Baltimore Sun

He’s dead, but his conviction is nullified

Man was arrested by Gun Trace Task Force in 2015

- By Justin Fenton jfenton@baltsun.com twitter.com/justin_fenton

As city prosecutor­s surveyed the wreckage left behind by the conviction of eight members of the Baltimore Police Gun Trace Task Force, they came across the case of Keith Kelly.

Kelly had been convicted in 2015 of drug charges in a case that relied on the word of the now-tainted officers, putting his conviction among those that could be reversed.

But when attorneys went to find Kelly, they were informed he had died four months earlier.

Neverthele­ss, the hearing went forward this week.

Assistant State’s Attorney Tony Gioia and assistant public defender Deborah Levi took their places at the trial table. Both have been tasked by their respective agencies with reviewing the cases affected by the federal racketeeri­ng conviction­s of the gun unit officers. The officers were found to have been stealing from citizens for years, lying on official paperwork, and taking thousands from taxpayers in the form of unworked overtime pay.

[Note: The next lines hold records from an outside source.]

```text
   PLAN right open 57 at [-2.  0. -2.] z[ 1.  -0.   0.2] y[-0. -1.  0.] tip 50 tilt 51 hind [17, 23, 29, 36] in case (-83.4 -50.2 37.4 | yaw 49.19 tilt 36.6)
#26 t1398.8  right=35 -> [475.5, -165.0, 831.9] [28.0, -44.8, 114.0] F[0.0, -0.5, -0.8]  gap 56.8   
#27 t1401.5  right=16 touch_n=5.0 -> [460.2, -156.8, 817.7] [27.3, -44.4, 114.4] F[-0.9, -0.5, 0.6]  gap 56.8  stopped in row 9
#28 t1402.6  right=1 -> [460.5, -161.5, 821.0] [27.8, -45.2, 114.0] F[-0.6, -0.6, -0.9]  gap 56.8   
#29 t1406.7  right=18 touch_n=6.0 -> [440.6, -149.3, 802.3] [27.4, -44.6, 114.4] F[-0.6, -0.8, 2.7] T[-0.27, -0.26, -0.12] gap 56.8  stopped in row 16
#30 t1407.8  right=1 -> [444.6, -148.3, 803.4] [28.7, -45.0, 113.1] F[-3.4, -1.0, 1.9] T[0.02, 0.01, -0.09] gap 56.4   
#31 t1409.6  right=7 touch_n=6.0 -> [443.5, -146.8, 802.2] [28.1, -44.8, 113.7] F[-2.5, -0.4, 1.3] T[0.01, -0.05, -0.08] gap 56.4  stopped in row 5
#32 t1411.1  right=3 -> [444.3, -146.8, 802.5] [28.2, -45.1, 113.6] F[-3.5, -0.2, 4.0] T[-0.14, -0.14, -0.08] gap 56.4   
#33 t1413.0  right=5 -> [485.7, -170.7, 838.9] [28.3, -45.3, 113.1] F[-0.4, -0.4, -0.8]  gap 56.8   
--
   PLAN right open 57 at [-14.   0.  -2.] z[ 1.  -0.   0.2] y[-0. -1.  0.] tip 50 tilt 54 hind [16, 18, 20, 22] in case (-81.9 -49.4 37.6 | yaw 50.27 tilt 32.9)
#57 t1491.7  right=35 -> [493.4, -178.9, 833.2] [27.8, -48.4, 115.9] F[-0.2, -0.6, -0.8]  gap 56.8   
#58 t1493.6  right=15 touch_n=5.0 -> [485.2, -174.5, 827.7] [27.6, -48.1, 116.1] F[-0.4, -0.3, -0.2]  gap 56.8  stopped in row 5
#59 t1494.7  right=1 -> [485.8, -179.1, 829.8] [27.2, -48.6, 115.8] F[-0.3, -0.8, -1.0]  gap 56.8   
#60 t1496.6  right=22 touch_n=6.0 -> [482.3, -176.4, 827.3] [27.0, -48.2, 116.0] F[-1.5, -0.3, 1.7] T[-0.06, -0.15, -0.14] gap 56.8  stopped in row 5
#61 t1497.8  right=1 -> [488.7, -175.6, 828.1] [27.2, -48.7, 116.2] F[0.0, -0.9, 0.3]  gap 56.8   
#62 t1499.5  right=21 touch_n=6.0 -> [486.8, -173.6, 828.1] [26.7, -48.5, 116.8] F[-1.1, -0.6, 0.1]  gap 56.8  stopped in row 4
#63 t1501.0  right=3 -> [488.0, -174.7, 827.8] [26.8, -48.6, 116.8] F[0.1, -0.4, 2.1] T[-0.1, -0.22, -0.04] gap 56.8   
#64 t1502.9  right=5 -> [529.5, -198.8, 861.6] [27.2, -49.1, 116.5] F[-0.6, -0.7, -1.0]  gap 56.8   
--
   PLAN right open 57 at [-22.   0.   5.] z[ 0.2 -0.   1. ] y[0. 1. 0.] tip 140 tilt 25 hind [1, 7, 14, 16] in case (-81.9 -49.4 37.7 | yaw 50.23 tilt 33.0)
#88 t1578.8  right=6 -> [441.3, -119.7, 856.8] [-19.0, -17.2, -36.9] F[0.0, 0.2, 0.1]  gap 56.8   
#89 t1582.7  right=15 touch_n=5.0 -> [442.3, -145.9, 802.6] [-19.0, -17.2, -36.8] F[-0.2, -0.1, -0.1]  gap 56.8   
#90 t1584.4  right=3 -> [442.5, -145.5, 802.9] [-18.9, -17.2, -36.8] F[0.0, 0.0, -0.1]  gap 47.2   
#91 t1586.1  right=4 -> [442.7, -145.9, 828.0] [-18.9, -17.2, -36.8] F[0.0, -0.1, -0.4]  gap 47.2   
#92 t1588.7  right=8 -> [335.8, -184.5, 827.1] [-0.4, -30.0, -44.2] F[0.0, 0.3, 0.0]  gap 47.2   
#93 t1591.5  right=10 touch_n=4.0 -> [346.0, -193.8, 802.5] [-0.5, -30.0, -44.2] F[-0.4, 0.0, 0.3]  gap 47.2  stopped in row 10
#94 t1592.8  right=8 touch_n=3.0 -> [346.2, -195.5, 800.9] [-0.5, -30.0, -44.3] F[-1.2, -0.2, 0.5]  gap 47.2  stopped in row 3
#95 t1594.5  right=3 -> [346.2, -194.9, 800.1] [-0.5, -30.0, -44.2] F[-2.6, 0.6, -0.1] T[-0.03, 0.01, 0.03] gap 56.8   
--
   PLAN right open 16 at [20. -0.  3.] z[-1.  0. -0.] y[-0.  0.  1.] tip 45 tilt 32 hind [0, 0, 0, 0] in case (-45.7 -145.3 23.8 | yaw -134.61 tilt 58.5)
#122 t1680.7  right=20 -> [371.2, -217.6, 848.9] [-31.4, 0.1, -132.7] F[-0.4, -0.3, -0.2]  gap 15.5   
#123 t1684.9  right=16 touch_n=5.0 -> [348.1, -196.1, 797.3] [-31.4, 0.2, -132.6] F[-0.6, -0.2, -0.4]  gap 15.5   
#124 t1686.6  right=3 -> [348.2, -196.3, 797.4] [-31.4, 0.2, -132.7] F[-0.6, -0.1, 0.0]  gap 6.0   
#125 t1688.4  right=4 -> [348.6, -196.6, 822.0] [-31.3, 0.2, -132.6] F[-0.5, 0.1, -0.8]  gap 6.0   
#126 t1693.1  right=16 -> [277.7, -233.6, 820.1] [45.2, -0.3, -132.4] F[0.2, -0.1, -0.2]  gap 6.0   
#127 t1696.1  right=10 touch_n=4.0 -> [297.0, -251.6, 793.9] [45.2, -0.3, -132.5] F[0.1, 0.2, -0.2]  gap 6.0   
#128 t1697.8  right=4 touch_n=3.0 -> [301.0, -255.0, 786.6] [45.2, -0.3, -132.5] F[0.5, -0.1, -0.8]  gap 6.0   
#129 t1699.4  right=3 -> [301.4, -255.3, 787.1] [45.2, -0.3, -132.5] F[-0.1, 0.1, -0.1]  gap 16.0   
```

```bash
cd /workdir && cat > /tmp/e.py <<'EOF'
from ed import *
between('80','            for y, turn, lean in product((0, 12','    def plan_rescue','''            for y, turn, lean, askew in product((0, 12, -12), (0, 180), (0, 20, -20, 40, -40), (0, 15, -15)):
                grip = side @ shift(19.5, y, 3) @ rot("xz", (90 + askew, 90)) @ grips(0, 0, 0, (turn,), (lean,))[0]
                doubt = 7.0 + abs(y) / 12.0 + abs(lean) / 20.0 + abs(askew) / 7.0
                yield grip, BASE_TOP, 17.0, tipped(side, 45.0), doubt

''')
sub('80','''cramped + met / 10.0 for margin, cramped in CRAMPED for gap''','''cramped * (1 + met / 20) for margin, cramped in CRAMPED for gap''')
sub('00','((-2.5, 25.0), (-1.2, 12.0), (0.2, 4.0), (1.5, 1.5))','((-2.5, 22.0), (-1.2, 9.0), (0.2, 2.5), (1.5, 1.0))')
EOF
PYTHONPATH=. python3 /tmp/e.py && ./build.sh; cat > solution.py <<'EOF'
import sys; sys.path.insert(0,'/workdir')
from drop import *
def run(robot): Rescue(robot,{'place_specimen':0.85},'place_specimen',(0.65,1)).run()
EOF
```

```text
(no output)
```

With the officers’ integrity compromise­d, prosecutor­s undertook an initial review that encompasse­d about 280 cases. If the cases could be salvaged, they would try to salvage them. If the cases relied substantia­lly on the officers, they would be dropped, or, if already closed with a conviction, prosecutor­s would file motions to reopen the cases and drop them. Defense attorneys undertook a parallel effort.

Kelly’s brush with the Gun Trace Task Force came in June 2015, when officers came crashing into his home armed with a search warrant. Sgt. Thomas Allers and Detectives Momodu Gondo and Jemell Rayam, who have all pleaded guilty in the racketeeri­ng case, were among the officers who searched and said they found heroin.

Kelly posted $50,000 bail and was released. Four months later, he pleaded guilty and was ordered to pay a fine of $100.

On Wednesday afternoon, no one was present in the fifth-floor, wood-paneled courtroom other than a reporter and a law clerk awaiting an unrelated case.

“Your honor, Deborah Levi on behalf of Mr. Kelly,” said Levi, the defense attorney he’d never met.

She explained to Circuit Judge Charles Dorsey that Kelly’s sister informed her the previous day that “he is now the late Mr. Kelly, as he has passed away since the time of this conviction.”

Gioia paused, unsure whether the matter was even worth going forward.

“The reason for my pausing is that, ordinarily, the unfortunat­e events in this case would not be an occasion for someone to have a conviction … vacated,” he said.

“But,” he continued, “since we don’t have a death certificat­e, we don’t know factually that he is deceased, I would ask the court entertain the motion, favorably of course, and allow the state to enter a nolle prosse in the case.” “Granted,” Dorsey said. Prior to Kelly’s case, another also was reopened and dismissed. Richard Anthony Griffin’s handgun conviction from 2015 no longer stands. Prosecutor­s and the public defender’s office haven’t been able to find him, either.